The company first won the concessions to operate two ports, one at each end of the canal in 1997, the year that Hong Kong was returned to Chinese rule by the UK. They were renewed in 2021.

Hutchison Ports, the ports arm of Hong Kong-listed conglomerate CK Hutchison Holdings, operates 53 ports in 24 countries including in the United Kingdom, Germany and Hong Kong.

Controlled by the family of Li Ka-shing — one of the richest families in Asia — CK Hutchison Holdings also operates a vast global infrastructure portfolio including Northumbrian Water in the UK and the Australian Gas Networks.

China does not control the canal, but some officials in Washington are increasingly concerned about Chinese companies’ presence in the area.

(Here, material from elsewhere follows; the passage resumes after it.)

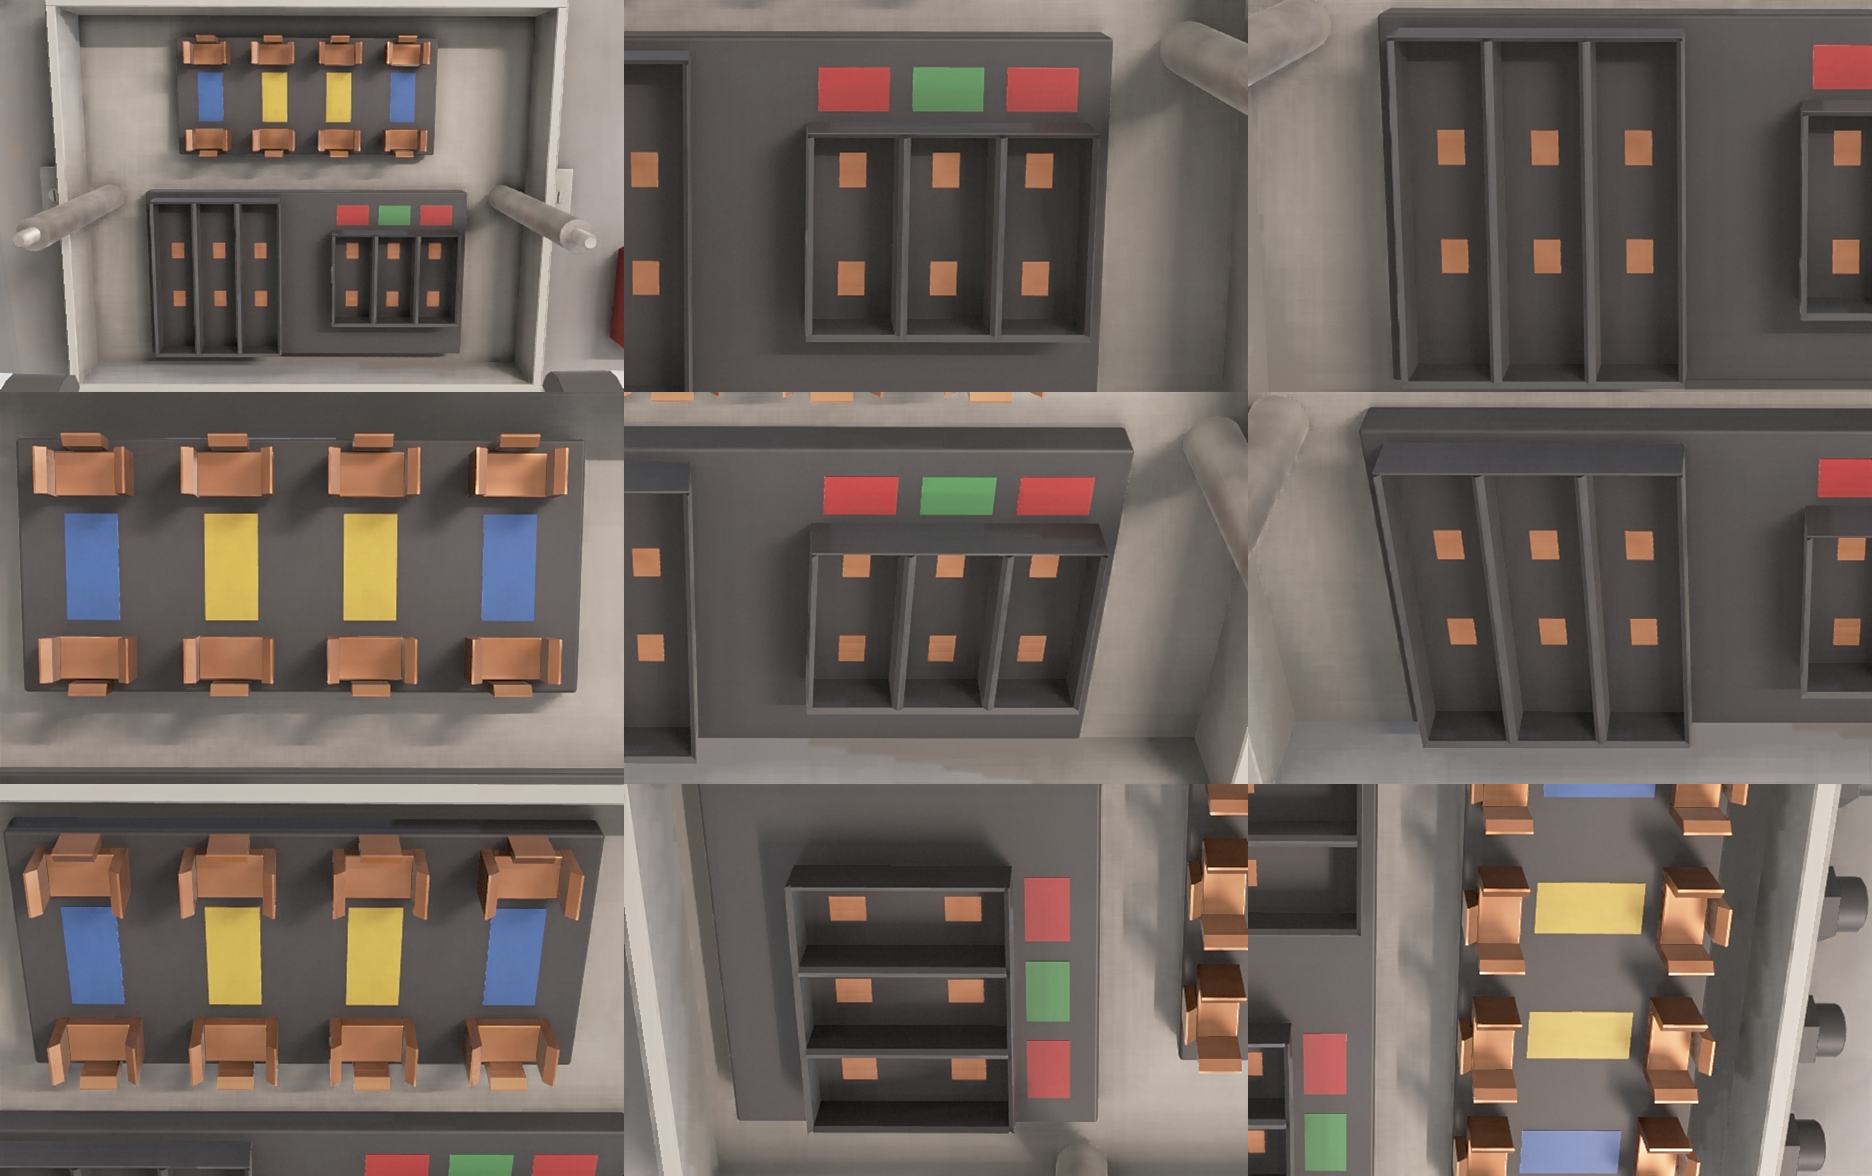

Hong Kong’s government has become more closely aligned with China since a crackdown on pro-democracy protesters in 2019 and the introduction of a tough new national security law.

CK Hutchison did not immediately respond to a request for comment on Panama’s latest audit.

The US oversaw the building of the canal, which opened in 1914, but handed full control back to the Central American country in 1999. Trump has called the move a “mistake” and has decried the high fees.

Fees to cross the canal, which uses fresh water to operate its locks, have risen significantly since a major drought in 2023 led to restrictions and later changes in how slots are assigned.

“We have been treated very badly from this foolish gift that should never have been made,” Trump said. “We didn’t give it to China, we gave it to Panama and we’re taking it back.”

Panama has long been one of the US’s closest allies in Central America and has been trying to halt US-bound migration through its notorious Darién Gap. The country cut ties with Taiwan to recognise China during the first Trump presidency in 2017.

Panama’s President José Raúl Mulino — a law and order conservative — on Monday published a strongly worded statement “wholly rejecting” Trump’s words and saying that the canal will remain Panamanian.

He said that no nation interfered with the canal’s administration, and that dialogue was the best way to resolve the issues Trump mentioned. He also disagreed with Trump’s characterisation of the US returning the canal to Panama.

“The canal wasn’t given by anyone, it was the result of a generational fight that culminated in 1999,” he wrote on X.